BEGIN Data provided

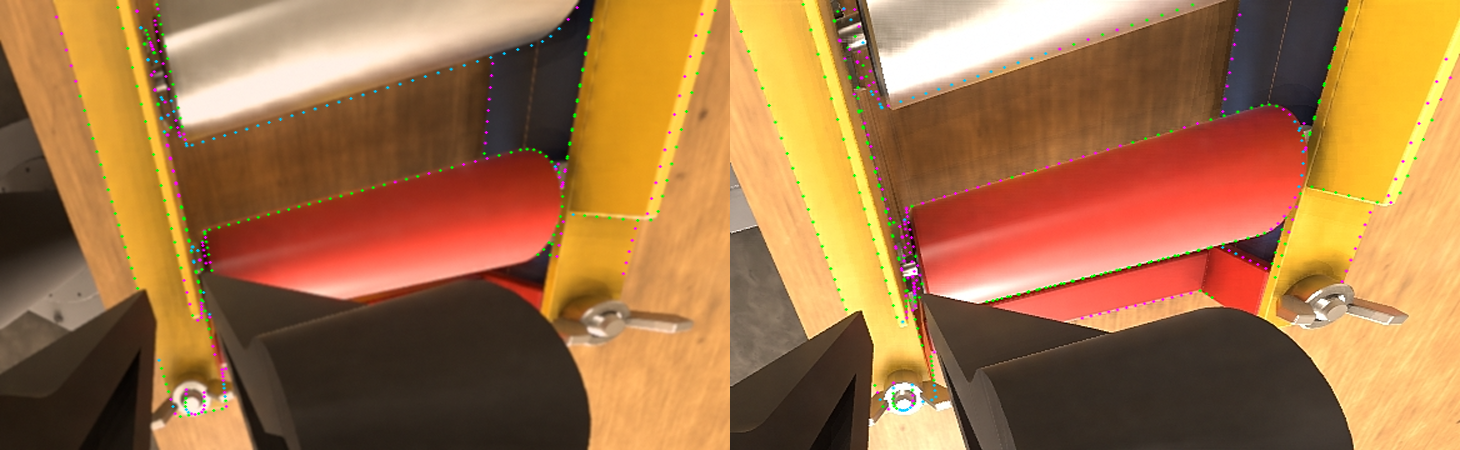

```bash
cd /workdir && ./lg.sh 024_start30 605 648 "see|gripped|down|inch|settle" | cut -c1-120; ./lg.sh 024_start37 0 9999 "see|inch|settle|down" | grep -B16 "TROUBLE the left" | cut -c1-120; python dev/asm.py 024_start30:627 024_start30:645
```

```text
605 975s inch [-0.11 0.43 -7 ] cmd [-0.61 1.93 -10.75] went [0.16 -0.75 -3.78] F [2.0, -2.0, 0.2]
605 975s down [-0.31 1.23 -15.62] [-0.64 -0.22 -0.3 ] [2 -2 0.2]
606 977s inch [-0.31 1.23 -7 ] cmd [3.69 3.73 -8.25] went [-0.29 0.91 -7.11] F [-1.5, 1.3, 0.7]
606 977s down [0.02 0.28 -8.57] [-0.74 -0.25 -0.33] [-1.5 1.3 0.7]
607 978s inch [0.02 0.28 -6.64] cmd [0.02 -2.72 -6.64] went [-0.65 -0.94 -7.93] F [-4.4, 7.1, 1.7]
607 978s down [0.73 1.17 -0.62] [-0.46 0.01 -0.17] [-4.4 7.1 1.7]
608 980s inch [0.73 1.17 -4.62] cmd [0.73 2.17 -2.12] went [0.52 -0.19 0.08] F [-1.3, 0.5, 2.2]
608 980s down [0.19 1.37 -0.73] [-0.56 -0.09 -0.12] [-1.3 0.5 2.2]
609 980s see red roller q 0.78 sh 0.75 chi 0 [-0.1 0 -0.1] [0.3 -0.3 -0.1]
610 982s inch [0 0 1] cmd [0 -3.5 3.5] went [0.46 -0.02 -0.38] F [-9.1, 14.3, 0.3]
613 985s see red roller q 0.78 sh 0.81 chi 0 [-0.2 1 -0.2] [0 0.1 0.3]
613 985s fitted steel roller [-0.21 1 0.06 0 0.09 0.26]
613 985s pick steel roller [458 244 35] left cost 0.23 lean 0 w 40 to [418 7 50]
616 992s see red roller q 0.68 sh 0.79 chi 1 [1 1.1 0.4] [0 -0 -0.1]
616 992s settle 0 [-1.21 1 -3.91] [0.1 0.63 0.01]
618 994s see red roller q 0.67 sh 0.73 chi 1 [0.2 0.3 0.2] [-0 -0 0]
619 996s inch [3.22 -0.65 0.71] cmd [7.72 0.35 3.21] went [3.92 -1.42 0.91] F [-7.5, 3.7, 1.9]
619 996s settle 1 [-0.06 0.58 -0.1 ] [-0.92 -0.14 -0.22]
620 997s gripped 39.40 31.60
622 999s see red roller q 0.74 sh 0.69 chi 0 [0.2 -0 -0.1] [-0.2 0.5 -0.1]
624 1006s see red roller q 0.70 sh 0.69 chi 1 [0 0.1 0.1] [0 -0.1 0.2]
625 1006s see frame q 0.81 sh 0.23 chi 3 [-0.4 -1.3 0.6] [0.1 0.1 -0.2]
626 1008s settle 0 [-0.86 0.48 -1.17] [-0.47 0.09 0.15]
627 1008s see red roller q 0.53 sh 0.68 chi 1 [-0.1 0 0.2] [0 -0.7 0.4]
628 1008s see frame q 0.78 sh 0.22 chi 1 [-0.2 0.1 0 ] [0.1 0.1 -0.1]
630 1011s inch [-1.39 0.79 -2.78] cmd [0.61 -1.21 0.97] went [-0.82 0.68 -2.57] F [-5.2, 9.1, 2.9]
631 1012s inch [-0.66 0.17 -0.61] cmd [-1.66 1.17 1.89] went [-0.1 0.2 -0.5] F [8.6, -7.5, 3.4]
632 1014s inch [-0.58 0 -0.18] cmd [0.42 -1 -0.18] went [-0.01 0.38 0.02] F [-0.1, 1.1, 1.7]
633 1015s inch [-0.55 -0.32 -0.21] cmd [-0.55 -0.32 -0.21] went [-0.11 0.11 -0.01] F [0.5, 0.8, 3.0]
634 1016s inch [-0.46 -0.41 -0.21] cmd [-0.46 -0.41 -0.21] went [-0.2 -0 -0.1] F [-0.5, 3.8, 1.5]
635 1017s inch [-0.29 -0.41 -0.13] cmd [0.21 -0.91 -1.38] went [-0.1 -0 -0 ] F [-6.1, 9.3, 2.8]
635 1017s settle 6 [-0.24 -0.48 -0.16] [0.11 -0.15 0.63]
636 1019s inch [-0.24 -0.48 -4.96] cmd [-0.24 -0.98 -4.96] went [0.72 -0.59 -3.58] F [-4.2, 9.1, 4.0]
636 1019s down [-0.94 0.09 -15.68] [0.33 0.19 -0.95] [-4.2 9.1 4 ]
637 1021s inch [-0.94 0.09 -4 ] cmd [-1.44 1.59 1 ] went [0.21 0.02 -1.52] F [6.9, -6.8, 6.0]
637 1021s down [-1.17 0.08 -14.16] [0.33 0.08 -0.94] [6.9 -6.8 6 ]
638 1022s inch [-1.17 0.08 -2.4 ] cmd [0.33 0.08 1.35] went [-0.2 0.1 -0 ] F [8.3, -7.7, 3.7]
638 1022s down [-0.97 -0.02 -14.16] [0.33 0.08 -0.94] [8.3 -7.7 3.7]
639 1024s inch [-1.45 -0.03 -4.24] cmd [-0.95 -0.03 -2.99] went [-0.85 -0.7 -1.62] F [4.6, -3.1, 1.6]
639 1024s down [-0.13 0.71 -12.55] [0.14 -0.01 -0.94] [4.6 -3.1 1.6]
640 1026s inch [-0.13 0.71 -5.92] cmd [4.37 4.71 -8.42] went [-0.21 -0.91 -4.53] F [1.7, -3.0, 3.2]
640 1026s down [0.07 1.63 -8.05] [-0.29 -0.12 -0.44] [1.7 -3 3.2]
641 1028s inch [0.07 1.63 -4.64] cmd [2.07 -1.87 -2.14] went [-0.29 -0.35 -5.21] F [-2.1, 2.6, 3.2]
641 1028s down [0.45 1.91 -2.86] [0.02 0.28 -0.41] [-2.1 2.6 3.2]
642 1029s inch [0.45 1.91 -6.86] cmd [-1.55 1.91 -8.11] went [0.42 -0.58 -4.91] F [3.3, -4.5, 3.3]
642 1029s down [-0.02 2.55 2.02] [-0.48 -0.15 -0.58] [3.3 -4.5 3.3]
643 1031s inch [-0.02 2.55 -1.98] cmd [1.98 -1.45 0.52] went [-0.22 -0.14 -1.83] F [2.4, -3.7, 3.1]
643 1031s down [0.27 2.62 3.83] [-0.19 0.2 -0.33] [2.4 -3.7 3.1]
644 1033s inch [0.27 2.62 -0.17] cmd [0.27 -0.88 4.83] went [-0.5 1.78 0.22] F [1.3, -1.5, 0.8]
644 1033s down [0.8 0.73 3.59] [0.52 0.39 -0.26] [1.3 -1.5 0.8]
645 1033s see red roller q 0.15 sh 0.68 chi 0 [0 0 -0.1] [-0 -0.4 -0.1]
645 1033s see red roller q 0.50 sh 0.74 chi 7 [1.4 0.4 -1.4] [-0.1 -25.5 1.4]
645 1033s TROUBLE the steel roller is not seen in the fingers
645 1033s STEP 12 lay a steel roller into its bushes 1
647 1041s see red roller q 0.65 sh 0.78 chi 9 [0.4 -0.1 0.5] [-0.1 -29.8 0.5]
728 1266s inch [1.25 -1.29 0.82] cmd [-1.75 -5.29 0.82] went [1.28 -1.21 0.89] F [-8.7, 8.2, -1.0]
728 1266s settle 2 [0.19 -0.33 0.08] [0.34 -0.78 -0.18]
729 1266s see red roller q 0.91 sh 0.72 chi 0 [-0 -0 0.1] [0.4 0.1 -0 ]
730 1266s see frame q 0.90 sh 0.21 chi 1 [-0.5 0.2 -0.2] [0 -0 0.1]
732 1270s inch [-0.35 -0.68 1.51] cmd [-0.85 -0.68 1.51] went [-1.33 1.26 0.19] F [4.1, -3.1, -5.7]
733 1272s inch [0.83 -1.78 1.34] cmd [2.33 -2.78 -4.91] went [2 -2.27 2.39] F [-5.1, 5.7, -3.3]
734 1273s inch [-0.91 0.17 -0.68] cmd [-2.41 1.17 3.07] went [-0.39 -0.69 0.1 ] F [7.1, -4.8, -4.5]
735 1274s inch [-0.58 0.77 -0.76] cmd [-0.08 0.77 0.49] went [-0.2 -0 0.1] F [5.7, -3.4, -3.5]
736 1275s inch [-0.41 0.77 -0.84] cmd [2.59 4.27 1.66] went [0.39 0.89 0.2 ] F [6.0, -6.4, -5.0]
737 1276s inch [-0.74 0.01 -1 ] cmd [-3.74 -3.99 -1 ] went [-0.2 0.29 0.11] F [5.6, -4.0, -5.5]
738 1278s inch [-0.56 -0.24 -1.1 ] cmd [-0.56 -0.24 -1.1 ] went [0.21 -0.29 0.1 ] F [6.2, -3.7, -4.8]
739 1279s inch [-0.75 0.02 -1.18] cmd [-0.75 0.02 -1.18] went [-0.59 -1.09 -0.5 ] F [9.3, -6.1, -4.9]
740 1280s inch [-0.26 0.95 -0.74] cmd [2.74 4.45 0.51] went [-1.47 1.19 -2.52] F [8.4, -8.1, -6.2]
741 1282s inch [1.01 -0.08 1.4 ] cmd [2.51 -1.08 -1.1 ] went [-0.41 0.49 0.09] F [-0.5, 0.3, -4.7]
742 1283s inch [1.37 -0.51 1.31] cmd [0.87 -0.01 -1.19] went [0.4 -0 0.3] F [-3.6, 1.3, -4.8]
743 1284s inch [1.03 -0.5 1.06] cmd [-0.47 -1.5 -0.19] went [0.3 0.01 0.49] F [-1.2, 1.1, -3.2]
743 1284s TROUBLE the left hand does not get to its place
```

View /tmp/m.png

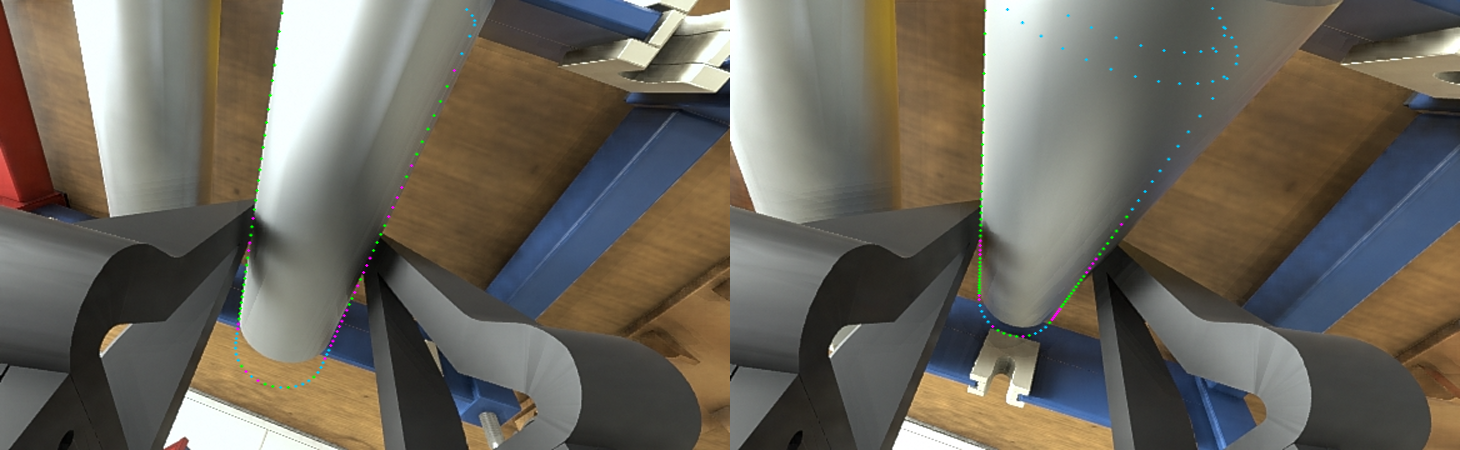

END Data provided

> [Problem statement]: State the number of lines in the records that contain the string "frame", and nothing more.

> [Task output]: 3